Monday, October 26, 2009
Putting on a happy face...
Im sitting here in my living room and I have had a fairly good day. The kids are happy and healthy and played very hard this morning! There have been many blessings in my life that I am so thankful for. My kids, my family , my husband, some of my close friends..... There really is alot to be joyful for.
But today the nagging ache in my heart is very prominet. I don't know what the normal is for other woman in my situation but I am guessing it is much like mine. Every morning when I wake up I instinctly reach over to the otherside of the bed. It takes about 5 seconds to remember he isn't home. When I am fixing breakfast for the kids occasionaly I will grab the fourth plate or the fourth glass. Once I even cooked and egg for him. He wasn't home and hadn't been for months. During the afternoons while the kids are outside playing I catch myself thinking " I wonder when Levi will... " the thought trails off beacuse I know he isn't coming home. At dinner I watch the kids and wish he could see them, hear them, laugh with them, but he can't. When the kids are in bed for the night asking about him I constantly finding myself repeating the phrases " Papa is in the Army and the Army needs him in Korea" or "Remember Papa is a soldier and he has to be gone for a long time." At bedtime lately I find myself sleeping on the coutch rather then in the large bed. It feels less empty, less lonely.

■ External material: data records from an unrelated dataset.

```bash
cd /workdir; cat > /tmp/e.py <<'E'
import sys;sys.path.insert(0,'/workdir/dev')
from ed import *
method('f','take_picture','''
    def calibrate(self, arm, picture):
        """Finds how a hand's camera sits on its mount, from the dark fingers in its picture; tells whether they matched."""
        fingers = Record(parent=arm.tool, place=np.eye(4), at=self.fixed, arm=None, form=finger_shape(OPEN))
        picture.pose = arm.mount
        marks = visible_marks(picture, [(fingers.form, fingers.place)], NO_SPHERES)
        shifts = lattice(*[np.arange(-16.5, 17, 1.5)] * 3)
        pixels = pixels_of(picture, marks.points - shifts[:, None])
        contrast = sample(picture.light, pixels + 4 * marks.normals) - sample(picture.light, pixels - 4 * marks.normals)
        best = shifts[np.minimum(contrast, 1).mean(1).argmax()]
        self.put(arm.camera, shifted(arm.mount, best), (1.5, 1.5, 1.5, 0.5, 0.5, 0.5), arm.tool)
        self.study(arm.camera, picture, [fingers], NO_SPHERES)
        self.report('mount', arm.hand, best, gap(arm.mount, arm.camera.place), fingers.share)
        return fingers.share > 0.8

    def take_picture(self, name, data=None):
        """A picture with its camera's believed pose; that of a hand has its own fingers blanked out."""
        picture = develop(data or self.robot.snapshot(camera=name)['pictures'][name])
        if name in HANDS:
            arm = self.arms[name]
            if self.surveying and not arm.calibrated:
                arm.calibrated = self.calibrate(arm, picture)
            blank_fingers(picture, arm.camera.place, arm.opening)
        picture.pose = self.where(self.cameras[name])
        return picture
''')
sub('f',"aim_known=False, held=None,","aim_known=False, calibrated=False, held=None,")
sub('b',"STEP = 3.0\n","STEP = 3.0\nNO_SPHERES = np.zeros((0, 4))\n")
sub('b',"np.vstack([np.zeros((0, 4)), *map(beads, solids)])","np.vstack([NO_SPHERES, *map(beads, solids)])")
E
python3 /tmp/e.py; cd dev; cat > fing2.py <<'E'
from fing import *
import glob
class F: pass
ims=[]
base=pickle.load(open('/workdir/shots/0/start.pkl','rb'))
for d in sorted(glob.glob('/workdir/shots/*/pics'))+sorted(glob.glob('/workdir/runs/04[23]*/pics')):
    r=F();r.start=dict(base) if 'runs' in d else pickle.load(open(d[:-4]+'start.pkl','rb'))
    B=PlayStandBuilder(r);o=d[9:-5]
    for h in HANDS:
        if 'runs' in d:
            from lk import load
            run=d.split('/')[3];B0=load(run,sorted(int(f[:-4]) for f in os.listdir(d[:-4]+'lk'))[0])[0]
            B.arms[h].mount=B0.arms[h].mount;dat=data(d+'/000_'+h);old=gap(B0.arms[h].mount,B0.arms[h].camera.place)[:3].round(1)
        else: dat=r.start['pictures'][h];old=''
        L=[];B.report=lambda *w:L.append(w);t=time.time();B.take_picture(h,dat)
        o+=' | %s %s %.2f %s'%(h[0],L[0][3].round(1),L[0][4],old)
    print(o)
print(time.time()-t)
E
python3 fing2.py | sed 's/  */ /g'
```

The rare moments we get to talk to him is what makes our world here at home go round. The kids love hearing his voice and telling them about their day. I love hearing him knowing he is safe. I know he's lying when he tells me everything is fine or it's going by quick or I'll be home soon in an upbeat voice. I know he is lying because i lie too. I had the privillage of meeting with some very wise women who where married to soldiers once. They told me ... don't make big changes while he is gone, try your hardest not to cry when you talk to him, make him believe you are happy as heck. I fail miserably at this. Home misses him as much as he misses home. I cry when I talk to him if I accedently remind myself that when he "comes home" its only for a few months.
Today is one of those days that everything at home reminds me of Levi. It's good knowing that everything reminds me of him. It helps miss him less most times. But today it is making me wish he was home here with me and the kids...
The quiet part of my day is nap time. And I hear my kids rustling around upstairs that means noise and fun chaos... Time to Put on my happy face...Maybe we will go ride bikes in the front with the neighbor kids! Thats always fun.
P.S. It is really a beautiful day outside. Go play outside get fresh air and soak up the sun. It's a good way to put on a happy face!!!